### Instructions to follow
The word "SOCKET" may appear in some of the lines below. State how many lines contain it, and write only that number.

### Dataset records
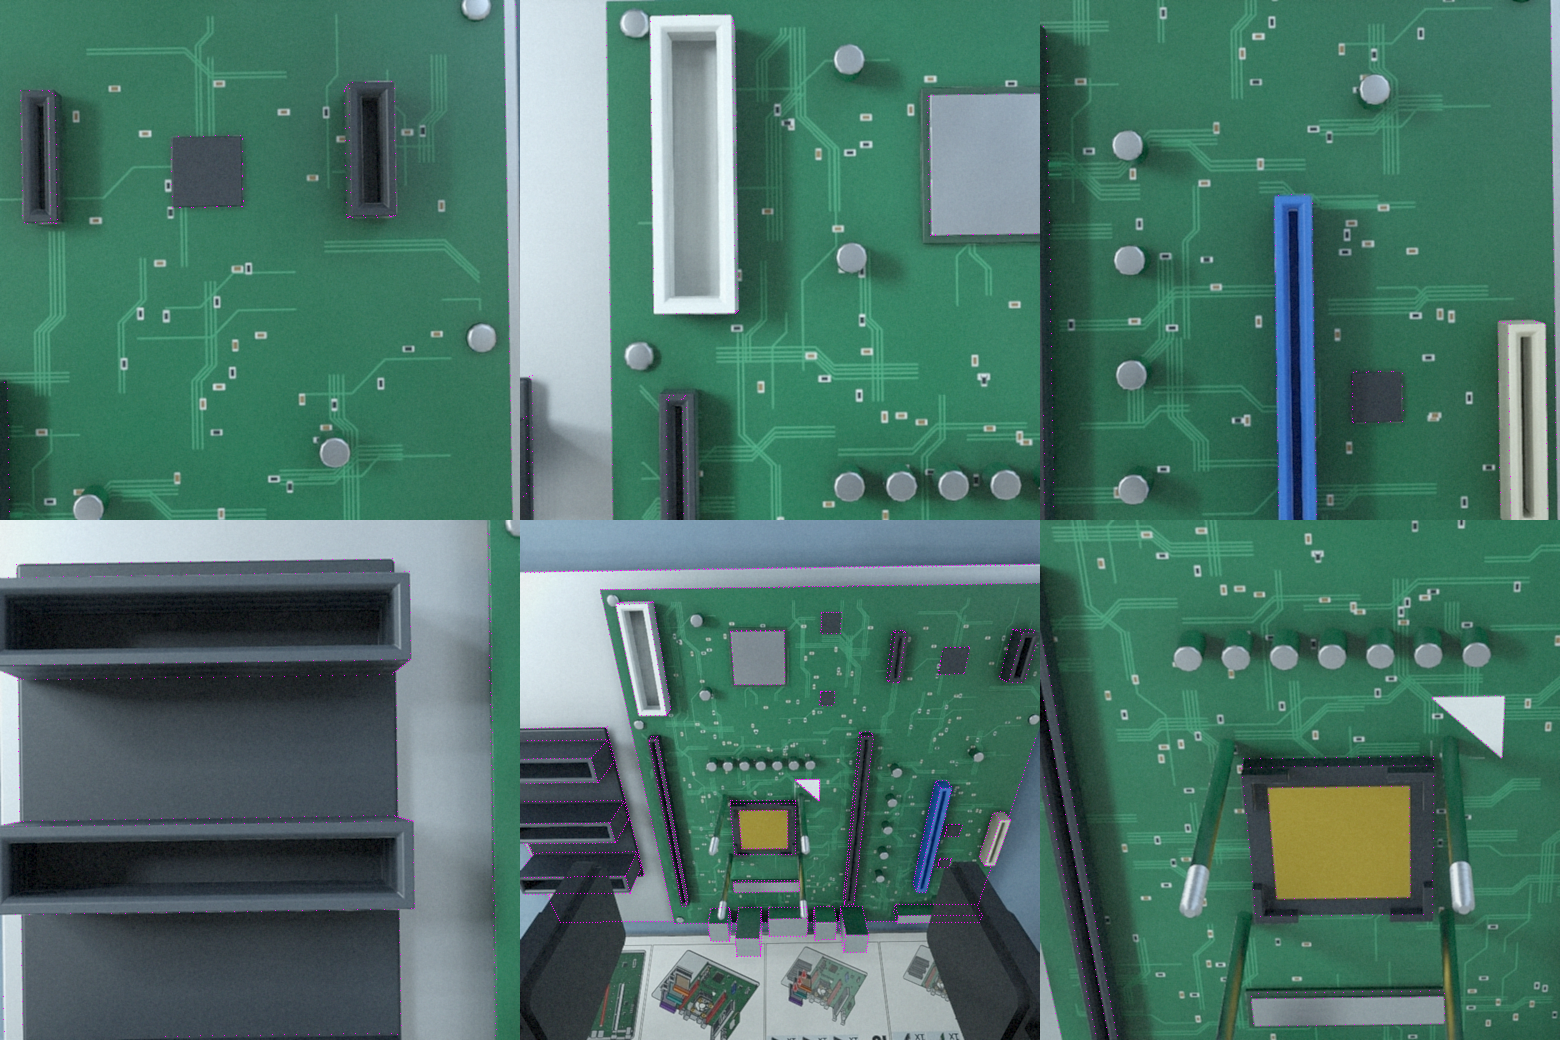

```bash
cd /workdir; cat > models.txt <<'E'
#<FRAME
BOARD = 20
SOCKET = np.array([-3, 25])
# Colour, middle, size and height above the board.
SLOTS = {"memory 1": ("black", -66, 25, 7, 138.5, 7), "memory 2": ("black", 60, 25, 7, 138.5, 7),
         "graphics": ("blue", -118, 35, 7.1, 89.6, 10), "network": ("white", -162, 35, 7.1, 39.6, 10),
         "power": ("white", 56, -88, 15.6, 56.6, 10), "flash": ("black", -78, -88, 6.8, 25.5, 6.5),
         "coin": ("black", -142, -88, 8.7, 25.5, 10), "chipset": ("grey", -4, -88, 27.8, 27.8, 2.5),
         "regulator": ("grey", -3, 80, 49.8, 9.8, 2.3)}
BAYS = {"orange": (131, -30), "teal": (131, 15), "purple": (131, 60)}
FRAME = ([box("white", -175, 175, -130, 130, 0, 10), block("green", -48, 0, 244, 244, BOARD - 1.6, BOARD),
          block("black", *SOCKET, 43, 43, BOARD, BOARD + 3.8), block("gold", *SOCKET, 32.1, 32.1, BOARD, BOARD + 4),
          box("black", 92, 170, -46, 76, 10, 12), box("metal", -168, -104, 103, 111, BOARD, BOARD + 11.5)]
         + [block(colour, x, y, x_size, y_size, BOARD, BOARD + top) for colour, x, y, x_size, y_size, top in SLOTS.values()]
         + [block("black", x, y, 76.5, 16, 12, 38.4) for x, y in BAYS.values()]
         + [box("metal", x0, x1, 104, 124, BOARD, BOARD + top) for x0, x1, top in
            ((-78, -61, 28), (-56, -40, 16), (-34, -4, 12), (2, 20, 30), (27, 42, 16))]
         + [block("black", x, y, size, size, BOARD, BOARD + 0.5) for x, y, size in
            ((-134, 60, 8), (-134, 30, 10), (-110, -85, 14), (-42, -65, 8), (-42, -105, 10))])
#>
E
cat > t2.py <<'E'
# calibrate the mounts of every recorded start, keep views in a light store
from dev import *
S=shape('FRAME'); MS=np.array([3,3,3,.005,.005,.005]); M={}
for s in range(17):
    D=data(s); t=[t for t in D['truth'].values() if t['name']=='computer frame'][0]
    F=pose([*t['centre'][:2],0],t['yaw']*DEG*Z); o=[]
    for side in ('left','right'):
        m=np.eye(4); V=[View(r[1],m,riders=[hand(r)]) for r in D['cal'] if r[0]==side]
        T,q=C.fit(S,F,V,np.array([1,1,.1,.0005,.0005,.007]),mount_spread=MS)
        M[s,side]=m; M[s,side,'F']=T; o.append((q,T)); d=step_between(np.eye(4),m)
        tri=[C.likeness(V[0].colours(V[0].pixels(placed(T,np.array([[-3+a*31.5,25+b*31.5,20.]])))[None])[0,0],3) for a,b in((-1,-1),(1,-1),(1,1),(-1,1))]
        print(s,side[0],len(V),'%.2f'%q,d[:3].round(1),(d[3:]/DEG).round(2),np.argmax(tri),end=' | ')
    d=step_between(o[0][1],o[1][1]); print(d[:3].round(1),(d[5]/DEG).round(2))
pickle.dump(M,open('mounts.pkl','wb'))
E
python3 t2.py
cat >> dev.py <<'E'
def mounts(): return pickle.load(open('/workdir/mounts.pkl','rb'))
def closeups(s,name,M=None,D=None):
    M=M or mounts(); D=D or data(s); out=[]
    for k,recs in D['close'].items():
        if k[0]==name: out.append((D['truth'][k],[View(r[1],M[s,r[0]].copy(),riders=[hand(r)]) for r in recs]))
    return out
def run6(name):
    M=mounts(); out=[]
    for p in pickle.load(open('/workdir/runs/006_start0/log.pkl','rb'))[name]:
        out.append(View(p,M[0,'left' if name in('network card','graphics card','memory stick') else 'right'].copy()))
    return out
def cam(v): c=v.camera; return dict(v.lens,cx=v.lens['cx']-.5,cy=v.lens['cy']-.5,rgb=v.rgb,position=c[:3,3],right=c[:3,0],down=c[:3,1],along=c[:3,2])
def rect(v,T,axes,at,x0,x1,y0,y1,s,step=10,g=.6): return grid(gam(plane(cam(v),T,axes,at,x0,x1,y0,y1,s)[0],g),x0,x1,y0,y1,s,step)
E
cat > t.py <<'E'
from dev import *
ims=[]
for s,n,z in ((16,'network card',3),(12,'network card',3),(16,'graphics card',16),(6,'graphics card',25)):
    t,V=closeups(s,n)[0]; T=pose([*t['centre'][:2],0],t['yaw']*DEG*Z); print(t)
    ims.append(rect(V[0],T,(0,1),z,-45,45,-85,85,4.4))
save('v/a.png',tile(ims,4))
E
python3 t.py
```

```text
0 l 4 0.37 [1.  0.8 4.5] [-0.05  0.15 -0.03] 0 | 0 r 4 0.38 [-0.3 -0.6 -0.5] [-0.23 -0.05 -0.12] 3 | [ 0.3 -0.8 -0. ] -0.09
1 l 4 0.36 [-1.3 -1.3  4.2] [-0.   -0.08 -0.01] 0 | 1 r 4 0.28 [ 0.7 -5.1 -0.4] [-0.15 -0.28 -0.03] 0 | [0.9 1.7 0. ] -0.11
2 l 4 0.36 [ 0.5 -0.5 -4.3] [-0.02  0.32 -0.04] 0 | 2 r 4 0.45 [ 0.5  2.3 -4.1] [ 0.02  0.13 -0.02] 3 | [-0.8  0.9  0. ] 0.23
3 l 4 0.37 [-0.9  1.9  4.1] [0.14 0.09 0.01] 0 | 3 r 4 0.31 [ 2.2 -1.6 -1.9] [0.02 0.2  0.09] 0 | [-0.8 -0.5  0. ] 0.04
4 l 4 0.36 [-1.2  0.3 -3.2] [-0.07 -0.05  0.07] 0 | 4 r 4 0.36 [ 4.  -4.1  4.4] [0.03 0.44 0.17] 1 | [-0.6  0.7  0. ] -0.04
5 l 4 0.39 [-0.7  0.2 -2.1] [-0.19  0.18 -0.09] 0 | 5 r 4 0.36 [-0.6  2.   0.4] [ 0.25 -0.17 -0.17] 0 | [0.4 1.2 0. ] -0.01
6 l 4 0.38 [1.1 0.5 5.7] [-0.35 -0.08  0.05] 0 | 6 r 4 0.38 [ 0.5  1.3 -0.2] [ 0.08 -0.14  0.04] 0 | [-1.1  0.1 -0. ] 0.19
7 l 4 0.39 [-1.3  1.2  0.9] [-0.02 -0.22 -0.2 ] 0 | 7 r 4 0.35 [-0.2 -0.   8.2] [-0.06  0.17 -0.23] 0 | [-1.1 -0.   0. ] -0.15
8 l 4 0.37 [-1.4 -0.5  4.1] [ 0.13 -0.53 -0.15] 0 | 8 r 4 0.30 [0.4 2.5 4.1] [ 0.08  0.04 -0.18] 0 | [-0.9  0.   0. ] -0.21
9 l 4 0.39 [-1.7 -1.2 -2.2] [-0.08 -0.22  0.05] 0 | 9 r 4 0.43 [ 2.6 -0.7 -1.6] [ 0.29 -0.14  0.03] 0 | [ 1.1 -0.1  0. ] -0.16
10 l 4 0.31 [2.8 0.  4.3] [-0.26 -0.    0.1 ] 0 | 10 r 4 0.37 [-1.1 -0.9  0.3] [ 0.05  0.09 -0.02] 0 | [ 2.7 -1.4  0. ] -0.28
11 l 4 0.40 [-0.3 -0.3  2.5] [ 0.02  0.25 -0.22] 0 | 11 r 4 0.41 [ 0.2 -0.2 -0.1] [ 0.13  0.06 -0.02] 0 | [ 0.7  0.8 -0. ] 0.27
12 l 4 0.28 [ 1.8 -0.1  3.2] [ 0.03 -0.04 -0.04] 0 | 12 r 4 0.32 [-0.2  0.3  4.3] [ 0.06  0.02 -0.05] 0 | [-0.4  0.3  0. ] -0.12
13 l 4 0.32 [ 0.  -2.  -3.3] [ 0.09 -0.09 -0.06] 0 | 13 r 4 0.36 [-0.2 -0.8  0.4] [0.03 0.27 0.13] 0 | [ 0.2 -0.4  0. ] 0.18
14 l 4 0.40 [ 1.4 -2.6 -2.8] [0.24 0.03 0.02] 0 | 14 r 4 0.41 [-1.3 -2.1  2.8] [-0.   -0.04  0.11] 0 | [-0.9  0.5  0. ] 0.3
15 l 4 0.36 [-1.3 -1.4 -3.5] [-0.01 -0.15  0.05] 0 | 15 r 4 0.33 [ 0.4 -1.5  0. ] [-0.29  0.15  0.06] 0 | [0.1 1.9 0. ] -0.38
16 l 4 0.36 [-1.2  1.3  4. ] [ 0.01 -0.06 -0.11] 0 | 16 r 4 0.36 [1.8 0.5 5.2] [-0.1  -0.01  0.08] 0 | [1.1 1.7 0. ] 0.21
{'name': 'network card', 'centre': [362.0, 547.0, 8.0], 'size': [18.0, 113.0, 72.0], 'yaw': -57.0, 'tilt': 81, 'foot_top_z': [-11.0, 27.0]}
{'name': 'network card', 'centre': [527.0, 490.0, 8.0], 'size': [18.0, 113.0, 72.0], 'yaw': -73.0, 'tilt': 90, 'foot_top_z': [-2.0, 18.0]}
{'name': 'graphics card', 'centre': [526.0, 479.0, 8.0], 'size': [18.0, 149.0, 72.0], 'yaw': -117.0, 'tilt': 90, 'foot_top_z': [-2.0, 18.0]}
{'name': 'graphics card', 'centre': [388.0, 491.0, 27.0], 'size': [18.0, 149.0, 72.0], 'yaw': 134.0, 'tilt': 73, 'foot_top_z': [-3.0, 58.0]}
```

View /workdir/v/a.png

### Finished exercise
2